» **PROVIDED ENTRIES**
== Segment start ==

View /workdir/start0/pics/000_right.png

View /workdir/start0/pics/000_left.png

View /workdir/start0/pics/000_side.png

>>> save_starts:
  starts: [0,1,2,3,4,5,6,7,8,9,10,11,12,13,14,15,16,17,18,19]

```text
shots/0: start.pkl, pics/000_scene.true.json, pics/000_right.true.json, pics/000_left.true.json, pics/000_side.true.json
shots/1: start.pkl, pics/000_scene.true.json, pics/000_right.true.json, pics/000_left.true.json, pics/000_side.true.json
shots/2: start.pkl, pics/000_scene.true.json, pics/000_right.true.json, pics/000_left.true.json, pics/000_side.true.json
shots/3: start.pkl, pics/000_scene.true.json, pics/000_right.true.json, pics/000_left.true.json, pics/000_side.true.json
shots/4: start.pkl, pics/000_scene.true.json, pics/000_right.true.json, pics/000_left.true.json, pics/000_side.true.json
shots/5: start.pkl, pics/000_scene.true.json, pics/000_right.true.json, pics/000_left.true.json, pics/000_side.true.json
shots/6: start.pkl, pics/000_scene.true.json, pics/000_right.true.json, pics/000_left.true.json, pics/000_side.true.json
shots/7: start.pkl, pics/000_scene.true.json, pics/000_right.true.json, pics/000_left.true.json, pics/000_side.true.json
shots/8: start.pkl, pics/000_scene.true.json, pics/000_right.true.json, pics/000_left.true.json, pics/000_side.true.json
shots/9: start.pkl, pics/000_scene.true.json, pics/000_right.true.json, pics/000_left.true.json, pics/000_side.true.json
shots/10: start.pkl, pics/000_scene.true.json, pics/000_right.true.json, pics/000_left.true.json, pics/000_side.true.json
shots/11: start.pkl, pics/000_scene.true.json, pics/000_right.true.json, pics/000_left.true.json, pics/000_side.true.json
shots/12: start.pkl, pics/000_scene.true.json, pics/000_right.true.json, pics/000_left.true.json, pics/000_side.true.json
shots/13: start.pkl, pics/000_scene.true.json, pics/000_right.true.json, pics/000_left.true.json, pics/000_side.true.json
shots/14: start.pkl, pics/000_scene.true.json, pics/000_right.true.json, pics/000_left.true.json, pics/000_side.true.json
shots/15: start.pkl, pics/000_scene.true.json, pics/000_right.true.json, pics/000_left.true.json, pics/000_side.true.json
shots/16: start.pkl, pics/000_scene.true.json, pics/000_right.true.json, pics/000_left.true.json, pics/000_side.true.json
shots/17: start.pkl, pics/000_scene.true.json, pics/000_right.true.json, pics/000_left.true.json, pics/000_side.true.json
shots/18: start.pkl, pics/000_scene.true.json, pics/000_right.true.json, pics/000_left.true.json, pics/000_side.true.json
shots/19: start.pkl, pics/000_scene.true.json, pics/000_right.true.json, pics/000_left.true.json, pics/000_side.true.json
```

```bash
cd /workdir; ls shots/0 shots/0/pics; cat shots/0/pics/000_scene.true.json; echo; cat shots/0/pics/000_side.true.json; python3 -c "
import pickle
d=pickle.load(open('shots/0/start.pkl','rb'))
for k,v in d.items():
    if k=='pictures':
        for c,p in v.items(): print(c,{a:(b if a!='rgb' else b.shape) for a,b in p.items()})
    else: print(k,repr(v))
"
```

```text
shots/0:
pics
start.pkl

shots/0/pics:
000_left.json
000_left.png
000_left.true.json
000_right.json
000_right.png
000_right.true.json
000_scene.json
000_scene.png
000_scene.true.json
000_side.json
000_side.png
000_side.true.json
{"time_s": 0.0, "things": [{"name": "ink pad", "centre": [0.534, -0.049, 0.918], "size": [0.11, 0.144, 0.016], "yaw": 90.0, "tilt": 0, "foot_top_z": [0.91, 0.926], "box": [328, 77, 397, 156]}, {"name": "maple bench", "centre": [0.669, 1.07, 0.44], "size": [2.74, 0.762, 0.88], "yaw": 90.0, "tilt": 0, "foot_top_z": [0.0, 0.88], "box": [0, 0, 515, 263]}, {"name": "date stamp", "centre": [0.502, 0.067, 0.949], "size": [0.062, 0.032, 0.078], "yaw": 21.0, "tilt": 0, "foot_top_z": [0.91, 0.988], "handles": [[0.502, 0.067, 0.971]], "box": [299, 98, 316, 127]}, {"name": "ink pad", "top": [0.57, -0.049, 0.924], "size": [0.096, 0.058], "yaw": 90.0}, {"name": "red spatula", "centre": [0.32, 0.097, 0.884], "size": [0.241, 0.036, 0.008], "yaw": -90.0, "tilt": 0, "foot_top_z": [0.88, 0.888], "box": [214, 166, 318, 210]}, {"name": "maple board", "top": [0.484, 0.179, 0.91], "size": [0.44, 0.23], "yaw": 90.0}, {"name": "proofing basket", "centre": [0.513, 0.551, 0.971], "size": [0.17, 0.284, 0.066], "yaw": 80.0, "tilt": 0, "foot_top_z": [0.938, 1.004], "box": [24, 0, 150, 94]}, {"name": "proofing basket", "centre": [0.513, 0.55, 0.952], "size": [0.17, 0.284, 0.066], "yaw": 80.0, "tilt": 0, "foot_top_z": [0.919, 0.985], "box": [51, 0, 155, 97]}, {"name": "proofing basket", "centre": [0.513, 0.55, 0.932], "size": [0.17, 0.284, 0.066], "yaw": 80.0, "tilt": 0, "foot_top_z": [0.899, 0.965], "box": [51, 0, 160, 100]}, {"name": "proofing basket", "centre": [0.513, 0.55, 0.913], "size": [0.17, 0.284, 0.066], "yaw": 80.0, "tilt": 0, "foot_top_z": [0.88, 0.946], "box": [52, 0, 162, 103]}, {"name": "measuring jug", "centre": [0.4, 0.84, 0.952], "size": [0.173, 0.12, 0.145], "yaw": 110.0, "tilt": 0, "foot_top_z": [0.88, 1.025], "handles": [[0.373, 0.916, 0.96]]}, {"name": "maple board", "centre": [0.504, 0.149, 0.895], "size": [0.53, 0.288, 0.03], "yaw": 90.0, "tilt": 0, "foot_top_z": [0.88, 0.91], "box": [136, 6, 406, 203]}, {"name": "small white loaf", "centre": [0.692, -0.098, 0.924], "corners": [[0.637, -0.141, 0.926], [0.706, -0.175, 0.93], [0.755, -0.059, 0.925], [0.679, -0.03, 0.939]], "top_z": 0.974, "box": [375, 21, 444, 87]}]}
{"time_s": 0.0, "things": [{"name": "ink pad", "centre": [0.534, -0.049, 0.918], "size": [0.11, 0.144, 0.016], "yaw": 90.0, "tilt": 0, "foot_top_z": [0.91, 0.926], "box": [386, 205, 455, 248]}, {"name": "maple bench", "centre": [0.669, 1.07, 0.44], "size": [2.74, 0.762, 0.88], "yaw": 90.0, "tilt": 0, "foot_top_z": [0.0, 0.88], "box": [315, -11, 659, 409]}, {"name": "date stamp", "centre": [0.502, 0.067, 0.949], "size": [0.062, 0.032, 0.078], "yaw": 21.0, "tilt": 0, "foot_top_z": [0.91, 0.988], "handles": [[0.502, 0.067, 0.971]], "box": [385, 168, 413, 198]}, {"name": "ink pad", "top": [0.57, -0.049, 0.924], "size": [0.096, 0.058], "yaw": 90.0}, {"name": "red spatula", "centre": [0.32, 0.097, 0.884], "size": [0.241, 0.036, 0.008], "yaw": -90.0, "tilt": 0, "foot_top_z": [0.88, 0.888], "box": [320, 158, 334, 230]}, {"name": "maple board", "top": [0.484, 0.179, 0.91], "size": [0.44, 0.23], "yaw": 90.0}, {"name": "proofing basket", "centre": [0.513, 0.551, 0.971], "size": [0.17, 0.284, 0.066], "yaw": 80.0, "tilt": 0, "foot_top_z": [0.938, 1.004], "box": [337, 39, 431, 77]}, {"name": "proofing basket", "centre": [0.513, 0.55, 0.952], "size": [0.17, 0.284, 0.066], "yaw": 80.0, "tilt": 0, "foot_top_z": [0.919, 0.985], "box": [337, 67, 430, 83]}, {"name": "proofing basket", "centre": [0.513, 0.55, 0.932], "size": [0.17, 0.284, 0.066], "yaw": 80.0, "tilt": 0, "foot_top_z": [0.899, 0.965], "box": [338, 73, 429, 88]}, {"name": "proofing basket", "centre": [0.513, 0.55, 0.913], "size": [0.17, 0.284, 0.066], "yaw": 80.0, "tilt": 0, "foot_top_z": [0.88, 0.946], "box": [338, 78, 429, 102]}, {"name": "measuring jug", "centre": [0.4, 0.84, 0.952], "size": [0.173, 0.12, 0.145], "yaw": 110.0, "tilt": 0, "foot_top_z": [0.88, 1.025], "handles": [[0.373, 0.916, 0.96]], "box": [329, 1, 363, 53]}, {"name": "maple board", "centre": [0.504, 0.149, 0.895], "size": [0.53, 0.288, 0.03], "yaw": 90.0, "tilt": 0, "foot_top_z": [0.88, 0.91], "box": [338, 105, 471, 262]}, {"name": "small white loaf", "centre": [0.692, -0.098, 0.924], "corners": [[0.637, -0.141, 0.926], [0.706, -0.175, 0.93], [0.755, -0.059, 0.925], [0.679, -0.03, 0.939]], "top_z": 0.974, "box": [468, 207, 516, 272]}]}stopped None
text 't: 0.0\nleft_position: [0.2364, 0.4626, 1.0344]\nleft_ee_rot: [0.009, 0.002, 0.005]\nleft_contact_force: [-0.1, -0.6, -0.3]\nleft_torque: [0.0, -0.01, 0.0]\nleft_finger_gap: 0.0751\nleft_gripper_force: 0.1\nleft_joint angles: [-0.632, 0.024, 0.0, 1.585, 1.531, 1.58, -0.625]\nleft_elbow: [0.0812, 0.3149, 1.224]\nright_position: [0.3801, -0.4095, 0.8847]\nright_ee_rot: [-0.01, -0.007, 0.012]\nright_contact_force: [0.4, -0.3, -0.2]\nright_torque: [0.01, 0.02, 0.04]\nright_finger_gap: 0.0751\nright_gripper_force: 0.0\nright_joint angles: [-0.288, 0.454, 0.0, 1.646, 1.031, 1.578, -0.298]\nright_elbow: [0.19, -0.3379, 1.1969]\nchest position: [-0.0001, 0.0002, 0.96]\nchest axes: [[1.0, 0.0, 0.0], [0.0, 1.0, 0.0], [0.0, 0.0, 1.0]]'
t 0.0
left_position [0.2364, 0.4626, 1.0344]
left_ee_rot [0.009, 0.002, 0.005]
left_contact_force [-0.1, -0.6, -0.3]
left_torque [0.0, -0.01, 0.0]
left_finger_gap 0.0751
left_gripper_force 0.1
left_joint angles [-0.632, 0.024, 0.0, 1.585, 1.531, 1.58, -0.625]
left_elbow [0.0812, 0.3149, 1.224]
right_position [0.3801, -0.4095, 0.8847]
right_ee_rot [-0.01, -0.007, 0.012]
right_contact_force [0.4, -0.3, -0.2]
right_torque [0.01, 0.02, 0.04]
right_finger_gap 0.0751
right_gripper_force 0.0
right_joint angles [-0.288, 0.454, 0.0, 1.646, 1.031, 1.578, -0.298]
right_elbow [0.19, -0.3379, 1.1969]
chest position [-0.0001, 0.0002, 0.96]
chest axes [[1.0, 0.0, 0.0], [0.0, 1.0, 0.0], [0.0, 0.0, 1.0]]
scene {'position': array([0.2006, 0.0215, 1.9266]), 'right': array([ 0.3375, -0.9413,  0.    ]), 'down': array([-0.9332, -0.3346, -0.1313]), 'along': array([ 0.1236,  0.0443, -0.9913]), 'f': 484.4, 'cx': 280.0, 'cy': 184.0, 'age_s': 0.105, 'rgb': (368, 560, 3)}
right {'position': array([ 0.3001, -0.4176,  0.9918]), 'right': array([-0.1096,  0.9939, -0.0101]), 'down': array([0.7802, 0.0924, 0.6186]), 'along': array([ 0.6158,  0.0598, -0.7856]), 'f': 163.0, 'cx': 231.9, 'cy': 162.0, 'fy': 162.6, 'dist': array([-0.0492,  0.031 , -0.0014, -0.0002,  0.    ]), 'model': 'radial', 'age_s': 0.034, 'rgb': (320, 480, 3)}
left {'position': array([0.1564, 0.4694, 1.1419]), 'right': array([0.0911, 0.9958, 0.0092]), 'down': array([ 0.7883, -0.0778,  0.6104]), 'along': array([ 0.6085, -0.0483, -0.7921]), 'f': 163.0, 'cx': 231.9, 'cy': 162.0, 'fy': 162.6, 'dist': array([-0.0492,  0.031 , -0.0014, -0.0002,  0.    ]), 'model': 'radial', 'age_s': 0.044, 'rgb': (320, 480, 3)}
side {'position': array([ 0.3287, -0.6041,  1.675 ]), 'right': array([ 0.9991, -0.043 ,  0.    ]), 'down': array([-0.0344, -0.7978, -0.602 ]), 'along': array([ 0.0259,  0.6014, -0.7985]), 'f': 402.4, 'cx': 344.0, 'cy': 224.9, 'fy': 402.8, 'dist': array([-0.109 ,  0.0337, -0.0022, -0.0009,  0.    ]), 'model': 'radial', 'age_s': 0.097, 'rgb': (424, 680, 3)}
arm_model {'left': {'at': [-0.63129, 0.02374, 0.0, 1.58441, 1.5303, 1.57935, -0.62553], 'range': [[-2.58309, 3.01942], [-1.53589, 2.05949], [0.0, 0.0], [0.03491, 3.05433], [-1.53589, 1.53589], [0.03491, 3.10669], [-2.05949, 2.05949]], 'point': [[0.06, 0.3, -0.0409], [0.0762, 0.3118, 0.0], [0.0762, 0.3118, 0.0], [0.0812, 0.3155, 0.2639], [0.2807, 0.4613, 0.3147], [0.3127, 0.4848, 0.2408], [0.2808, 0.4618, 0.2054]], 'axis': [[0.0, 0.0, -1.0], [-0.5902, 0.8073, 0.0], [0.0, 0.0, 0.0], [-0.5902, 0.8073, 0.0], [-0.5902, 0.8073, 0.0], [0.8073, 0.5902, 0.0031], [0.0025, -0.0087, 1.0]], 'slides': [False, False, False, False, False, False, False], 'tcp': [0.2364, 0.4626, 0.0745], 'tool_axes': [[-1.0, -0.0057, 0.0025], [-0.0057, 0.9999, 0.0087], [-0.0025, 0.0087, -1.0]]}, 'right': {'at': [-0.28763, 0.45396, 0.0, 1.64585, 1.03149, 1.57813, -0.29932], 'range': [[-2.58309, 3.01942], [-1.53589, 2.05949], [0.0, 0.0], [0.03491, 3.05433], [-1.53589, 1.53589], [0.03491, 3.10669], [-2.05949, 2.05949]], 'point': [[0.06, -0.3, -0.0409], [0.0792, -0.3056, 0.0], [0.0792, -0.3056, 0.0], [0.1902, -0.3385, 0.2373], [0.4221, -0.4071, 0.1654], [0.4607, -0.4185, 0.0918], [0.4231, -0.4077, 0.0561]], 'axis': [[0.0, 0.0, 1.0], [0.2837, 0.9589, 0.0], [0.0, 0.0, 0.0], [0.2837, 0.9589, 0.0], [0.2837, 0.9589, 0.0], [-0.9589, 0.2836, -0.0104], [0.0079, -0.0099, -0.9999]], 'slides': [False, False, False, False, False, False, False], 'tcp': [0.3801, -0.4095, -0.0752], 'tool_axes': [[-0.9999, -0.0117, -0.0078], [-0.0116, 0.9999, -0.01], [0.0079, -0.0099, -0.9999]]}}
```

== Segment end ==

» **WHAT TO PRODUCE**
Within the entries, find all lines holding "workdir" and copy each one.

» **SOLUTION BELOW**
View /workdir/start0/pics/000_right.png
View /workdir/start0/pics/000_left.png
View /workdir/start0/pics/000_side.png
cd /workdir; ls shots/0 shots/0/pics; cat shots/0/pics/000_scene.true.json; echo; cat shots/0/pics/000_side.true.json; python3 -c "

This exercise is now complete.